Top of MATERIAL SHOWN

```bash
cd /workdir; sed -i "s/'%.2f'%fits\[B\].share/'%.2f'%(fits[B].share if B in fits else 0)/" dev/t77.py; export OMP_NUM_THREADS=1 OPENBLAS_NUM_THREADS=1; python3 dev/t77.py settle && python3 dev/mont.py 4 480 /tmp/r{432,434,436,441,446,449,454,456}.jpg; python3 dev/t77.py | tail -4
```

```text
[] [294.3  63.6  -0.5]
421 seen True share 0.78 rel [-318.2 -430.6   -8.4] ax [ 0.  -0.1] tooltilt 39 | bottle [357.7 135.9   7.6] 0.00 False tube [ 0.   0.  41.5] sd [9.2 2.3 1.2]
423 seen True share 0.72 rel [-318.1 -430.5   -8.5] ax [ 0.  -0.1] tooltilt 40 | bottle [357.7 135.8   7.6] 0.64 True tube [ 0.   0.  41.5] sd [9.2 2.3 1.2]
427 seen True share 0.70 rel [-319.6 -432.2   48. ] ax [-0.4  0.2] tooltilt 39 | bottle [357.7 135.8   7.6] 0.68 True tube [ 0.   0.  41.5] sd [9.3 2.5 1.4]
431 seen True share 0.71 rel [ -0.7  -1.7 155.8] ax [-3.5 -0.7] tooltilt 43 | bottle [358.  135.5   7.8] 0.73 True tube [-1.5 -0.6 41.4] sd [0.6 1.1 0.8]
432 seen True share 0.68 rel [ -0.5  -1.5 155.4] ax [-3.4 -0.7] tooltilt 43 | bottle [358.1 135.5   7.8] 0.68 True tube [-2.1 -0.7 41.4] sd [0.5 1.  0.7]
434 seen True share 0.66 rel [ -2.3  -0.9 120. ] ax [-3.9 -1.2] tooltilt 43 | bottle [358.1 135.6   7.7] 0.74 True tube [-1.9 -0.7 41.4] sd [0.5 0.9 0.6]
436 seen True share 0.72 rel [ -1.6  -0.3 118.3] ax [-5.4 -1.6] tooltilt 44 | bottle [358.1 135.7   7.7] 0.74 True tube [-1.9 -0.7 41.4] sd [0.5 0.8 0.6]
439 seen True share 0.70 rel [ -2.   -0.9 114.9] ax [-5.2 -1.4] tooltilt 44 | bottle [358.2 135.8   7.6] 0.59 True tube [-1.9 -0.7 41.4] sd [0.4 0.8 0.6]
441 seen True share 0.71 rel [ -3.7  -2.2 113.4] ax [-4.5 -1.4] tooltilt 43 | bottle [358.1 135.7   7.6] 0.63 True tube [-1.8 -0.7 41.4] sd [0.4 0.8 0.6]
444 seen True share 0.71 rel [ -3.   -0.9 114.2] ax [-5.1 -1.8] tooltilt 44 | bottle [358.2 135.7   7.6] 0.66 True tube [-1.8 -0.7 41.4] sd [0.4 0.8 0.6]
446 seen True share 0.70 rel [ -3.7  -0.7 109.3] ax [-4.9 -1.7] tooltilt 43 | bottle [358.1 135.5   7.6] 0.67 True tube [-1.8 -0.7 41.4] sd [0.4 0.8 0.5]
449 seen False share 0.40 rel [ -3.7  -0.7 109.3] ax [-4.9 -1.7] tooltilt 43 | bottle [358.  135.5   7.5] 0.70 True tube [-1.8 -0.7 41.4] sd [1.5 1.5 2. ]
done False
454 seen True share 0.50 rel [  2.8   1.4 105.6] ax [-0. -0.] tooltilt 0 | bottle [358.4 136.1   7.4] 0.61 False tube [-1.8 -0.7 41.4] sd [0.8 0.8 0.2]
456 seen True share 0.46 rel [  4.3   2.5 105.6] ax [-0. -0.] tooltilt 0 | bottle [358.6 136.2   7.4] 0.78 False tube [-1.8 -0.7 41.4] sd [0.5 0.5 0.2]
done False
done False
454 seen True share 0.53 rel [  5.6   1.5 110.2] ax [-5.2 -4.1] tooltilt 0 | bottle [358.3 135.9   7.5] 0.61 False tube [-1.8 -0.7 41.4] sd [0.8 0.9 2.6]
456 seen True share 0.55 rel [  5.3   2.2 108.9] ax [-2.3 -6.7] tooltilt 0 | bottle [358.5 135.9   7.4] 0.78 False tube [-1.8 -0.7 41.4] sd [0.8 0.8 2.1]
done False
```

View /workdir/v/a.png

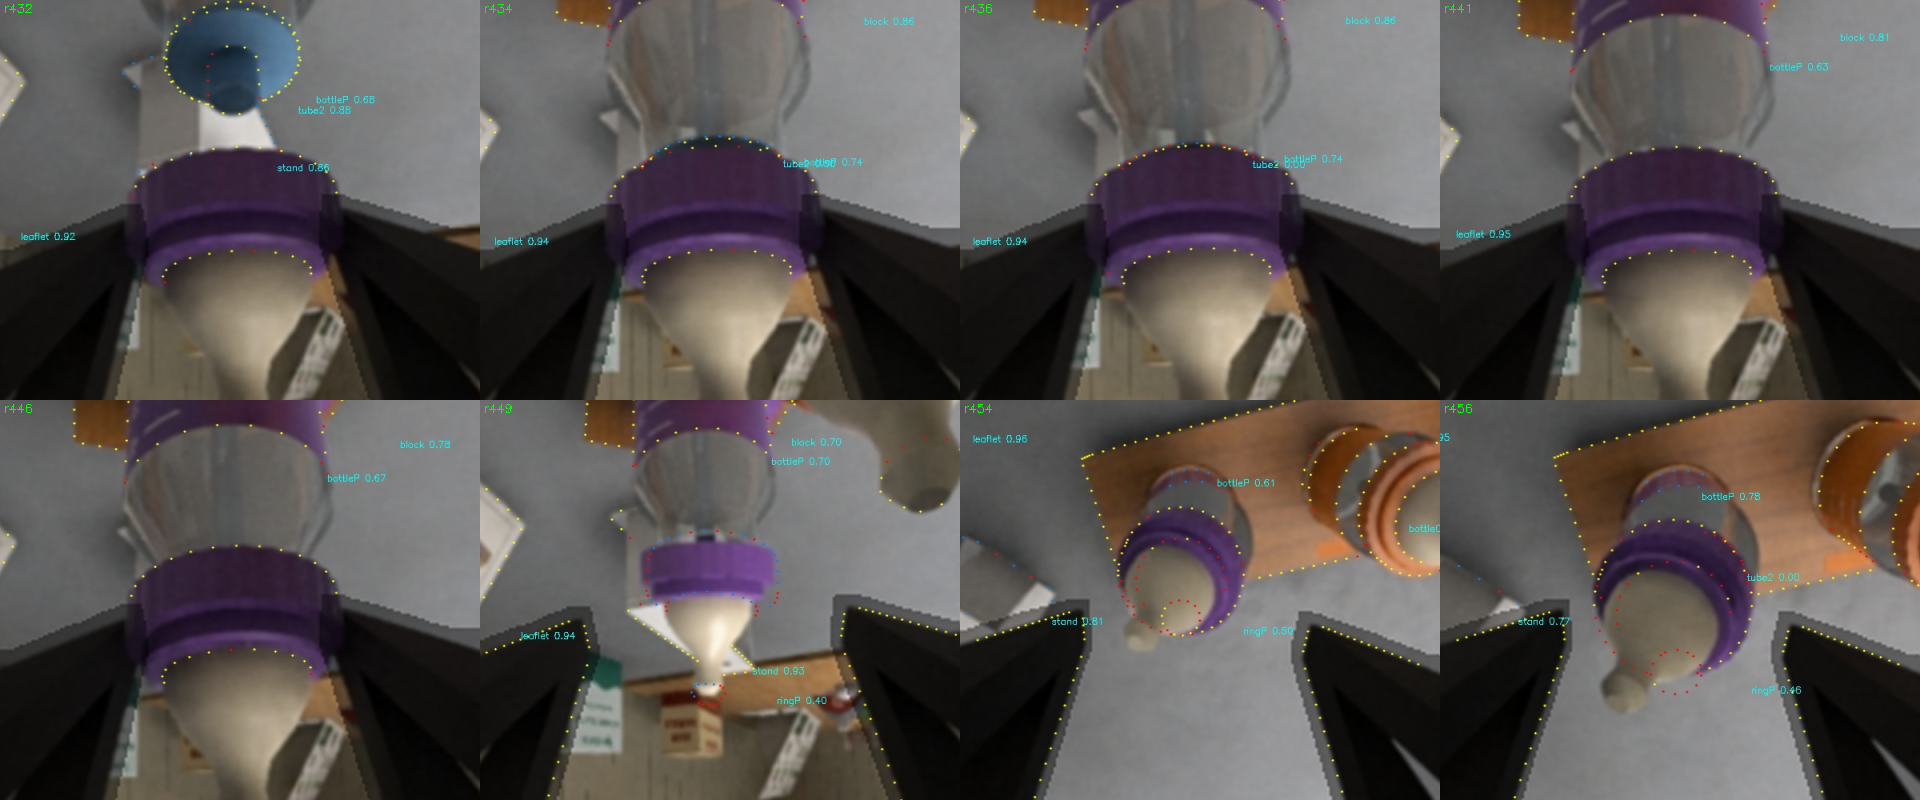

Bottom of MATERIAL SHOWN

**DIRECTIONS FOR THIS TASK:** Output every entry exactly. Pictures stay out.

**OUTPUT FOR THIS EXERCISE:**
```bash
cd /workdir; sed -i "s/'%.2f'%fits\[B\].share/'%.2f'%(fits[B].share if B in fits else 0)/" dev/t77.py; export OMP_NUM_THREADS=1 OPENBLAS_NUM_THREADS=1; python3 dev/t77.py settle && python3 dev/mont.py 4 480 /tmp/r{432,434,436,441,446,449,454,456}.jpg; python3 dev/t77.py | tail -4
```

```text
[] [294.3  63.6  -0.5]
421 seen True share 0.78 rel [-318.2 -430.6   -8.4] ax [ 0.  -0.1] tooltilt 39 | bottle [357.7 135.9   7.6] 0.00 False tube [ 0.   0.  41.5] sd [9.2 2.3 1.2]
423 seen True share 0.72 rel [-318.1 -430.5   -8.5] ax [ 0.  -0.1] tooltilt 40 | bottle [357.7 135.8   7.6] 0.64 True tube [ 0.   0.  41.5] sd [9.2 2.3 1.2]
427 seen True share 0.70 rel [-319.6 -432.2   48. ] ax [-0.4  0.2] tooltilt 39 | bottle [357.7 135.8   7.6] 0.68 True tube [ 0.   0.  41.5] sd [9.3 2.5 1.4]
431 seen True share 0.71 rel [ -0.7  -1.7 155.8] ax [-3.5 -0.7] tooltilt 43 | bottle [358.  135.5   7.8] 0.73 True tube [-1.5 -0.6 41.4] sd [0.6 1.1 0.8]
432 seen True share 0.68 rel [ -0.5  -1.5 155.4] ax [-3.4 -0.7] tooltilt 43 | bottle [358.1 135.5   7.8] 0.68 True tube [-2.1 -0.7 41.4] sd [0.5 1.  0.7]
434 seen True share 0.66 rel [ -2.3  -0.9 120. ] ax [-3.9 -1.2] tooltilt 43 | bottle [358.1 135.6   7.7] 0.74 True tube [-1.9 -0.7 41.4] sd [0.5 0.9 0.6]
436 seen True share 0.72 rel [ -1.6  -0.3 118.3] ax [-5.4 -1.6] tooltilt 44 | bottle [358.1 135.7   7.7] 0.74 True tube [-1.9 -0.7 41.4] sd [0.5 0.8 0.6]
439 seen True share 0.70 rel [ -2.   -0.9 114.9] ax [-5.2 -1.4] tooltilt 44 | bottle [358.2 135.8   7.6] 0.59 True tube [-1.9 -0.7 41.4] sd [0.4 0.8 0.6]
441 seen True share 0.71 rel [ -3.7  -2.2 113.4] ax [-4.5 -1.4] tooltilt 43 | bottle [358.1 135.7   7.6] 0.63 True tube [-1.8 -0.7 41.4] sd [0.4 0.8 0.6]
444 seen True share 0.71 rel [ -3.   -0.9 114.2] ax [-5.1 -1.8] tooltilt 44 | bottle [358.2 135.7   7.6] 0.66 True tube [-1.8 -0.7 41.4] sd [0.4 0.8 0.6]
446 seen True share 0.70 rel [ -3.7  -0.7 109.3] ax [-4.9 -1.7] tooltilt 43 | bottle [358.1 135.5   7.6] 0.67 True tube [-1.8 -0.7 41.4] sd [0.4 0.8 0.5]
449 seen False share 0.40 rel [ -3.7  -0.7 109.3] ax [-4.9 -1.7] tooltilt 43 | bottle [358.  135.5   7.5] 0.70 True tube [-1.8 -0.7 41.4] sd [1.5 1.5 2. ]
done False
454 seen True share 0.50 rel [  2.8   1.4 105.6] ax [-0. -0.] tooltilt 0 | bottle [358.4 136.1   7.4] 0.61 False tube [-1.8 -0.7 41.4] sd [0.8 0.8 0.2]
456 seen True share 0.46 rel [  4.3   2.5 105.6] ax [-0. -0.] tooltilt 0 | bottle [358.6 136.2   7.4] 0.78 False tube [-1.8 -0.7 41.4] sd [0.5 0.5 0.2]
done False
done False
454 seen True share 0.53 rel [  5.6   1.5 110.2] ax [-5.2 -4.1] tooltilt 0 | bottle [358.3 135.9   7.5] 0.61 False tube [-1.8 -0.7 41.4] sd [0.8 0.9 2.6]
456 seen True share 0.55 rel [  5.3   2.2 108.9] ax [-2.3 -6.7] tooltilt 0 | bottle [358.5 135.9   7.4] 0.78 False tube [-1.8 -0.7 41.4] sd [0.8 0.8 2.1]
done False
```

View /workdir/v/a.png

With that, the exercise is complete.